Les députés français ont approuvé une loi interdisant l’accès aux réseaux sociaux aux moins de 15 ans, ouvrant la voie à son entrée en vigueur à la rentrée scolaire de septembre. L’idée de fixer un âge minimum pour l’utilisation de ces plateformes gagne du terrain en Europe.
Le texte, qui interdit également l’utilisation des cellulaires dans les écoles secondaires, a été adopté lundi soir par 130 voix contre 21. Le président français, Emmanuel Macron, a demandé une procédure accélérée et le texte sera examiné par le Sénat dans les prochaines semaines.

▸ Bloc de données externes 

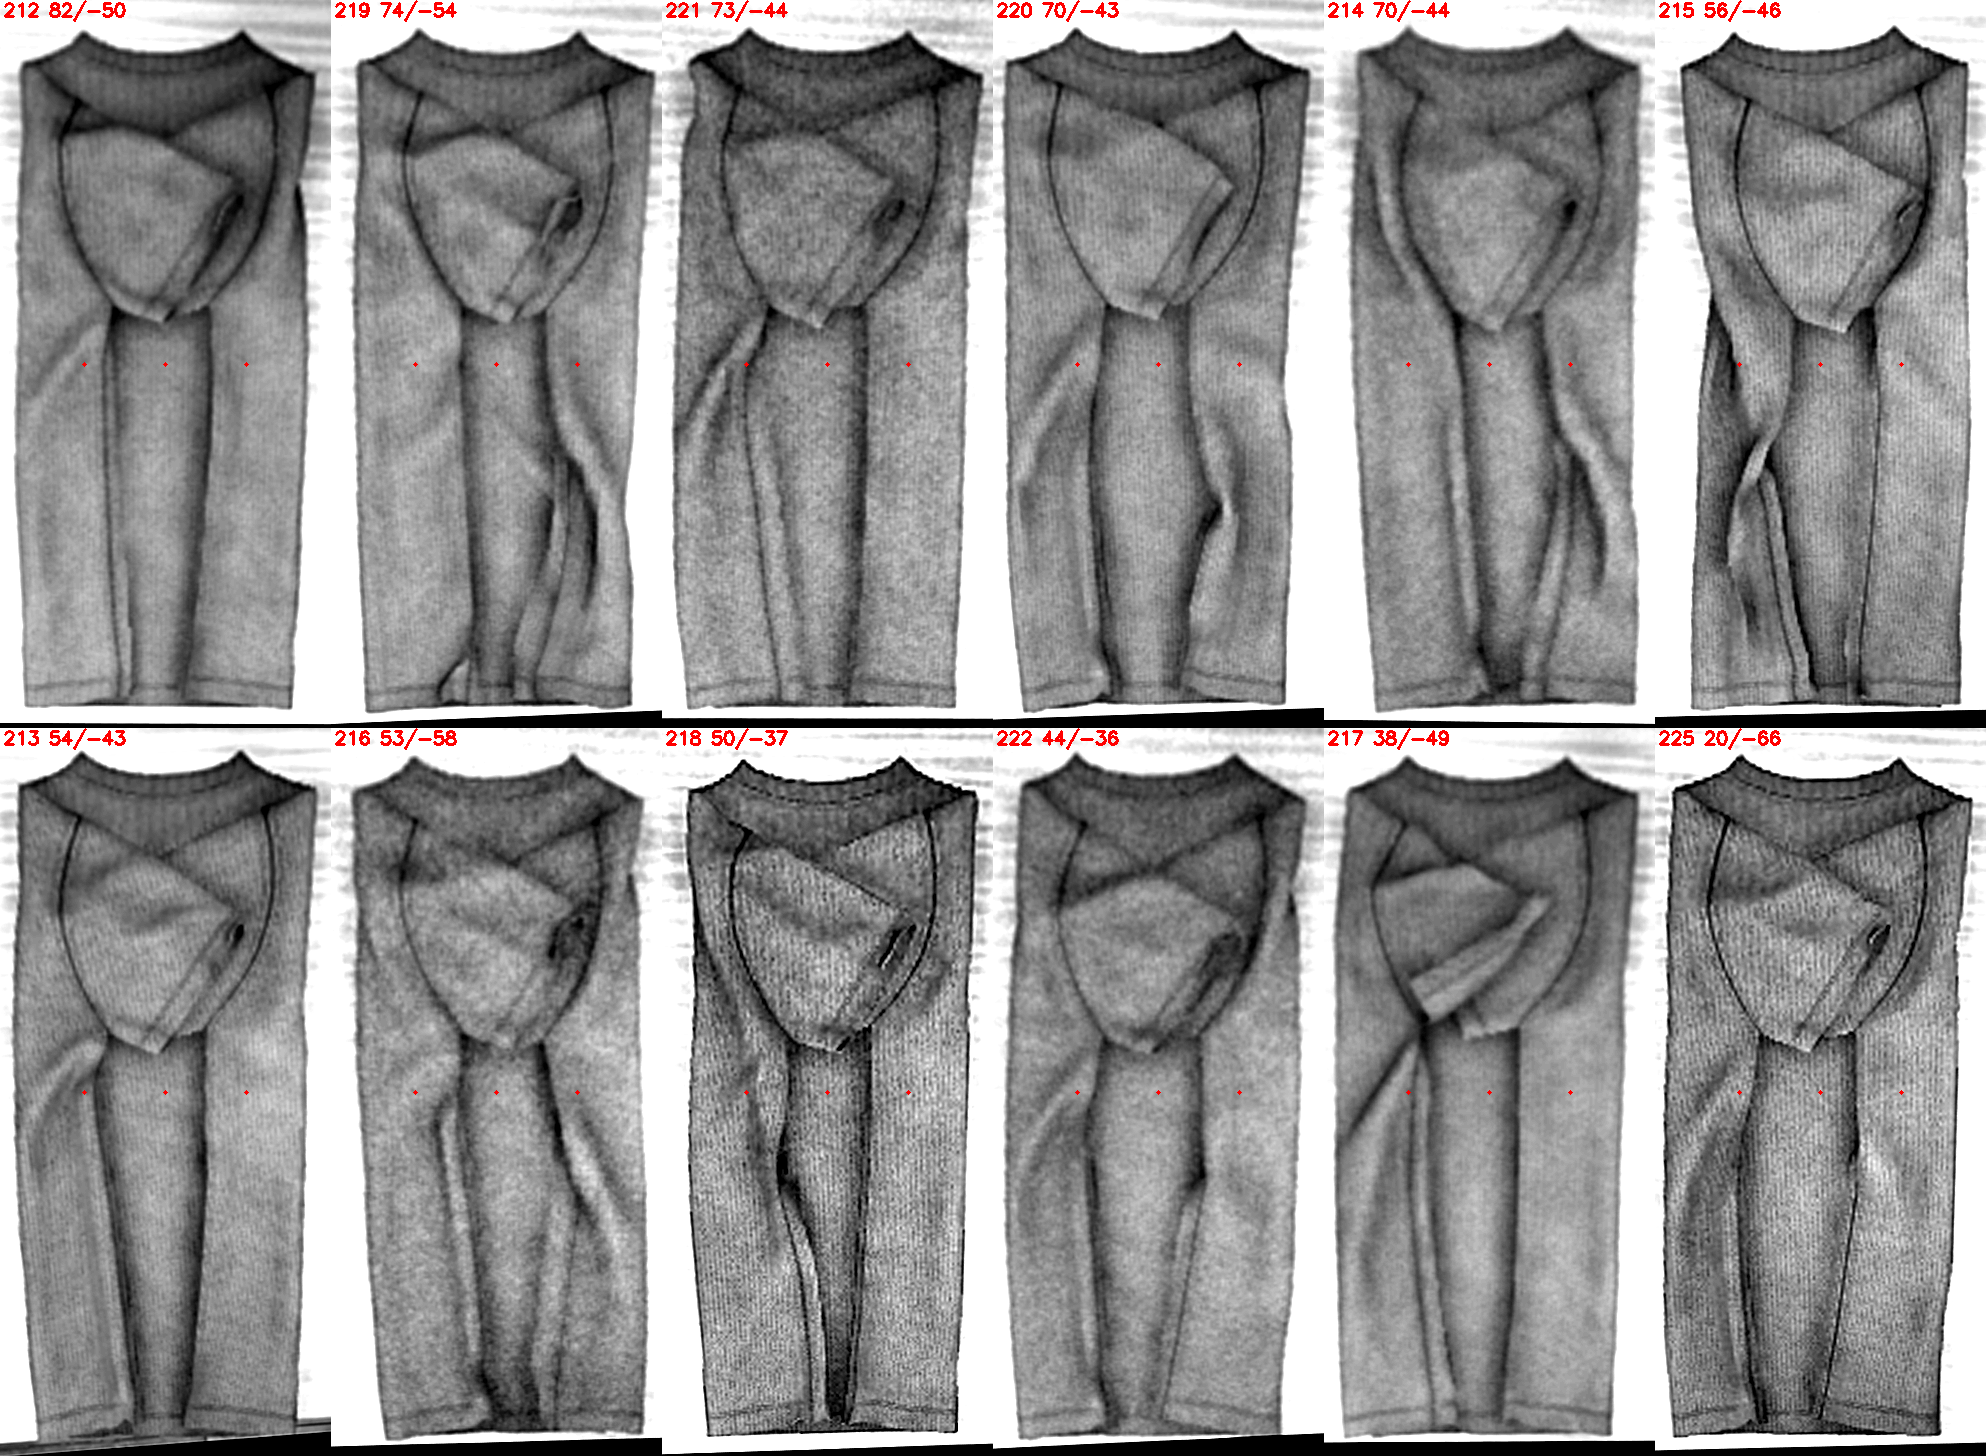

«Interdire les réseaux sociaux aux moins de 15 ans: c’est ce que préconisent les scientifiques, c’est ce que demandent massivement les Français», a écrit le président Macron sur X après le vote.
«Parce que le cerveau de nos enfants n’est pas à vendre. Ni aux plateformes américaines, ni aux réseaux chinois. Parce que leurs rêves ne sauraient être dictés par les algorithmes.»
Ce projet de loi est l’un des rares, au sein d’une Assemblée nationale divisée, à recueillir un soutien aussi large, même si l’aile gauche radicale qualifie certaines dispositions d’atteintes aux libertés individuelles. Affaibli politiquement depuis sa décision de dissoudre le Parlement, Emmanuel Macron a fermement soutenu cette interdiction, qui pourrait être l’une des dernières mesures majeures adoptées sous sa présidence avant son départ, l’année prochaine.
Le gouvernement français avait déjà voté une loi interdisant l’usage des cellulaires dans toutes les écoles primaires et les collèges.
Il y a quelques jours, le gouvernement britannique a dit qu’il envisageait d’interdire l’accès aux réseaux sociaux aux jeunes adolescents, dans le cadre du renforcement de sa législation visant à protéger les enfants des contenus préjudiciables et du temps d’écran excessif.
Le projet de loi français a été conçu pour être conforme au règlement européen sur les services numériques (DSA), qui impose un ensemble d’exigences strictes destinées à garantir la sécurité des internautes. En novembre, les eurodéputés ont appelé à une action au niveau de l’UE pour protéger les mineurs en ligne, notamment en fixant un âge minimum de 16 ans à l’échelle de l’Union et en interdisant les pratiques les plus dangereuses.
Des effets néfastes
Selon un organisme de surveillance français, un adolescent sur deux passe entre deux et cinq heures par jour sur son téléphone intelligent. Dans un rapport publié en décembre, il indique que près de 90 % des jeunes de 12 à 17 ans utilisent quotidiennement leur téléphone pour accéder à internet, et que 58 % d’entre eux l’utilisent pour les réseaux sociaux.
Le rapport met en lumière divers effets néfastes liés à l’utilisation des réseaux sociaux, notamment une baisse de l’estime de soi et une exposition accrue à des contenus associés à des comportements à risque, tels que l’automutilation, la consommation de drogues et le suicide. Plusieurs familles françaises ont porté plainte contre TikTok dans la foulée de suicides d’adolescents qu’elles estiment liés à des contenus dangereux.
L’interdiction française ne concerne pas les encyclopédies en ligne, les annuaires éducatifs ou scientifiques, ni les plateformes de développement et de partage de logiciels libres.
En Australie, les entreprises de réseaux sociaux ont suspendu l’accès à environ 4,7 millions de comptes identifiés comme appartenant à des enfants depuis l’interdiction de l’utilisation de ces plateformes par les moins de 16 ans, ont déclaré les autorités. La loi a suscité de vifs débats en Australie concernant l’utilisation des technologies, la protection de la vie privée, la sécurité des enfants et la santé mentale, et a incité d’autres pays à envisager des mesures similaires.